Why go to all that trouble and expense?

“SDFish.com covers San Diego fishing exclusively. We pride ourselves on the big-bass fisheries, and celebrate the anglers who passionately pursue them,” Ellis explained. “Mike Long made a mockery of it. He took the one thing that we’re really proud of in San Diego and stole it from us.

“A ­12­-pound bass caught by some weekend warrior on one of the local lakes didn’t mean anything to anyone other than the guy who caught it, and that’s not right. A ­12­-pounder should mean something, but when Mike Long says he caught a dozen ­12­-plus-pounders in the last month, how do we celebrate this guy’s legitimate fish?”

Ellis was also angry that Long apparently claimed lake records under false pretenses. As of June 2019, Long still held five lake records in southern California.

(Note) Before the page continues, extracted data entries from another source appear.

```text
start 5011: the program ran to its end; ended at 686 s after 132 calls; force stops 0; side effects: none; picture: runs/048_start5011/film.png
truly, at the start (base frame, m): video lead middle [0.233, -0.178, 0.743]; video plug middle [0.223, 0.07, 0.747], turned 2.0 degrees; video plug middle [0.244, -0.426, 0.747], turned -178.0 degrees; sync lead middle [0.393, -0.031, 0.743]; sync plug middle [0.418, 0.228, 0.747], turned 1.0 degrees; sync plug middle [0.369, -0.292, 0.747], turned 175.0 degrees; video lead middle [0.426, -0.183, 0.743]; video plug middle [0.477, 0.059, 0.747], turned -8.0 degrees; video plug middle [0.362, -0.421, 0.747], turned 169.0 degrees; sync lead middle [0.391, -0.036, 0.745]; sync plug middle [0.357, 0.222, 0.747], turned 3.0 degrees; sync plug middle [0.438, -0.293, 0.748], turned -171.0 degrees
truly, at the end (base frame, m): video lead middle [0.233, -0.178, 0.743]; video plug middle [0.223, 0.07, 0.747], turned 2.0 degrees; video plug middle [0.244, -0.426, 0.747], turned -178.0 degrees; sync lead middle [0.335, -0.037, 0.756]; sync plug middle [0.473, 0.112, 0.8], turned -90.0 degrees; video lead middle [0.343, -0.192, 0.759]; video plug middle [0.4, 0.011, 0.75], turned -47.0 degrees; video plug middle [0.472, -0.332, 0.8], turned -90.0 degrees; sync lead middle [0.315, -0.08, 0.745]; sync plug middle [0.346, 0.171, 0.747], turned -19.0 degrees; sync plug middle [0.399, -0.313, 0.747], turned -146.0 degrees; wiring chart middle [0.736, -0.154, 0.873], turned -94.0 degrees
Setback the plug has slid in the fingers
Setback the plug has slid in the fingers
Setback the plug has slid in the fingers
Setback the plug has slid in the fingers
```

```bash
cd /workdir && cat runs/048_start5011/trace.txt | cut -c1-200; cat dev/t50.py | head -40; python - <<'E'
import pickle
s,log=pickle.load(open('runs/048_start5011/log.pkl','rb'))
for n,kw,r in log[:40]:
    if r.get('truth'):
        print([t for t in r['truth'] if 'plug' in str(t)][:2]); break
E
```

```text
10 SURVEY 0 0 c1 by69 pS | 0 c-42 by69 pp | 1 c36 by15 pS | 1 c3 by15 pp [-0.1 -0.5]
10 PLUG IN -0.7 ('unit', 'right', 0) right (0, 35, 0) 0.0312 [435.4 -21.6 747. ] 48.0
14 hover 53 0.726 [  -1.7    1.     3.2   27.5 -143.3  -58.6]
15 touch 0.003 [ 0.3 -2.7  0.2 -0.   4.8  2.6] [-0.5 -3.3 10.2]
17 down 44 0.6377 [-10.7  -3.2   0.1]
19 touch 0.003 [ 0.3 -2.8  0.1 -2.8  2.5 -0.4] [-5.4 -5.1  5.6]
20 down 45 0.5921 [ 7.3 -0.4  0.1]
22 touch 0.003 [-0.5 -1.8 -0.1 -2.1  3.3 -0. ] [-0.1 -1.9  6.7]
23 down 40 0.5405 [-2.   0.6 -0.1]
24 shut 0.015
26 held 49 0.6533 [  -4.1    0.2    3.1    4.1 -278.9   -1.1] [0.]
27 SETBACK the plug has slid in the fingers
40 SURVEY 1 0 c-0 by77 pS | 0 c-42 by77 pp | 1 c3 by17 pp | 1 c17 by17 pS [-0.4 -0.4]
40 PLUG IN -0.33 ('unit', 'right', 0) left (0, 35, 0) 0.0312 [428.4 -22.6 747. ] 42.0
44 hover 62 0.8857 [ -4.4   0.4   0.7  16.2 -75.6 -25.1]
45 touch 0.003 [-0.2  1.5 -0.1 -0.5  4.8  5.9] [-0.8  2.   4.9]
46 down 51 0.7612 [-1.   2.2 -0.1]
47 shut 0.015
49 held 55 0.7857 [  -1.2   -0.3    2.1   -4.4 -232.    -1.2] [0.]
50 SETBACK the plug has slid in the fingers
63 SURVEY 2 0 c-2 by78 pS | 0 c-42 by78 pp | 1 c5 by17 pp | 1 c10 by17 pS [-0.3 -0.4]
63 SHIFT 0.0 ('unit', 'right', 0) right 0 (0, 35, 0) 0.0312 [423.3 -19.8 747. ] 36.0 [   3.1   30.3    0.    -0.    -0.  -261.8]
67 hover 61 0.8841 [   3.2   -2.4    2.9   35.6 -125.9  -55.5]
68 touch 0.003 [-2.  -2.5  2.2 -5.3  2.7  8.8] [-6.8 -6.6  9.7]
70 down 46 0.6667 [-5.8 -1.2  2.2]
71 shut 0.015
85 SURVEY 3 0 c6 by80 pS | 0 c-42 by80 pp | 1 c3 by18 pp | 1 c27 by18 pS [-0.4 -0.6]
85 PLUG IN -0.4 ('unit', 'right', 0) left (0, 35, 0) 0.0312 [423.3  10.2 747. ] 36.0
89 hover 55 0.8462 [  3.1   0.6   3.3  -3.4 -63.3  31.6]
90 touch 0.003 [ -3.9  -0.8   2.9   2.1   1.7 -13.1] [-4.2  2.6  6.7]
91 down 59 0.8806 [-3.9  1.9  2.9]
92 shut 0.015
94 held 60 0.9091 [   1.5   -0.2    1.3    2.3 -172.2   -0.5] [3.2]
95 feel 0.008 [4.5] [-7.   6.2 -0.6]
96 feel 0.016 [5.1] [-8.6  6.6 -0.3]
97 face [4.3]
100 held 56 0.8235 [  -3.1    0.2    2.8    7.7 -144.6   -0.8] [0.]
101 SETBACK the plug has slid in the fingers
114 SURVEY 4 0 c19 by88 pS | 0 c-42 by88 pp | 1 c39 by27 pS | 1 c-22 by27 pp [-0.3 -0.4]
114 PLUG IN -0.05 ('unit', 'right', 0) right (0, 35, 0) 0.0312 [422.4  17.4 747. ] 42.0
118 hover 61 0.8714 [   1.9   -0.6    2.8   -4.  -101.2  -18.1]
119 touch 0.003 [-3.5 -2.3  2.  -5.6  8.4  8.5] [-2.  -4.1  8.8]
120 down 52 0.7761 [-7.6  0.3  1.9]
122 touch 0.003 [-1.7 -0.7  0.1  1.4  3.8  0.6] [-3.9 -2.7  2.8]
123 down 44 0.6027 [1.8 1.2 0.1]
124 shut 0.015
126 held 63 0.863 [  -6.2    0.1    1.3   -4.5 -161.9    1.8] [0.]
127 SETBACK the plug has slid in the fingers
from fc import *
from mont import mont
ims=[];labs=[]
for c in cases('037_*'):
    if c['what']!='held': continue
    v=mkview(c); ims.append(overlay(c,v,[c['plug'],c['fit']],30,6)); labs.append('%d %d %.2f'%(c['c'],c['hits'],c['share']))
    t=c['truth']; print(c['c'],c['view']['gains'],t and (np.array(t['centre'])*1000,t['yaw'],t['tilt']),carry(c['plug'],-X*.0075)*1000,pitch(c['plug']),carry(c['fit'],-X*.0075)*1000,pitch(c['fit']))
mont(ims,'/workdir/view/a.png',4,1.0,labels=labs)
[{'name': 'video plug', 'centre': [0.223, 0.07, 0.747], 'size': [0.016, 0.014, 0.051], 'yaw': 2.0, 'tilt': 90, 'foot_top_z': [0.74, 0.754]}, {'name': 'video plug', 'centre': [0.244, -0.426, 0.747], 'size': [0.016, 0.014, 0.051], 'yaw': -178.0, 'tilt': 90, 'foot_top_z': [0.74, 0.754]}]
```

At two different lakes, Long reportedly applied for lake records with inflated weights of fish caught elsewhere by someone else: his friend Kerr.

“The guy literally faked lake records and set the bar higher than the lakes were capable of producing,” Ellis declared. “He took all of the lake records in San Diego and made them meaningless because the lake officials and the anglers don’t know what to make of them. And he took records from people who deserved to own them.”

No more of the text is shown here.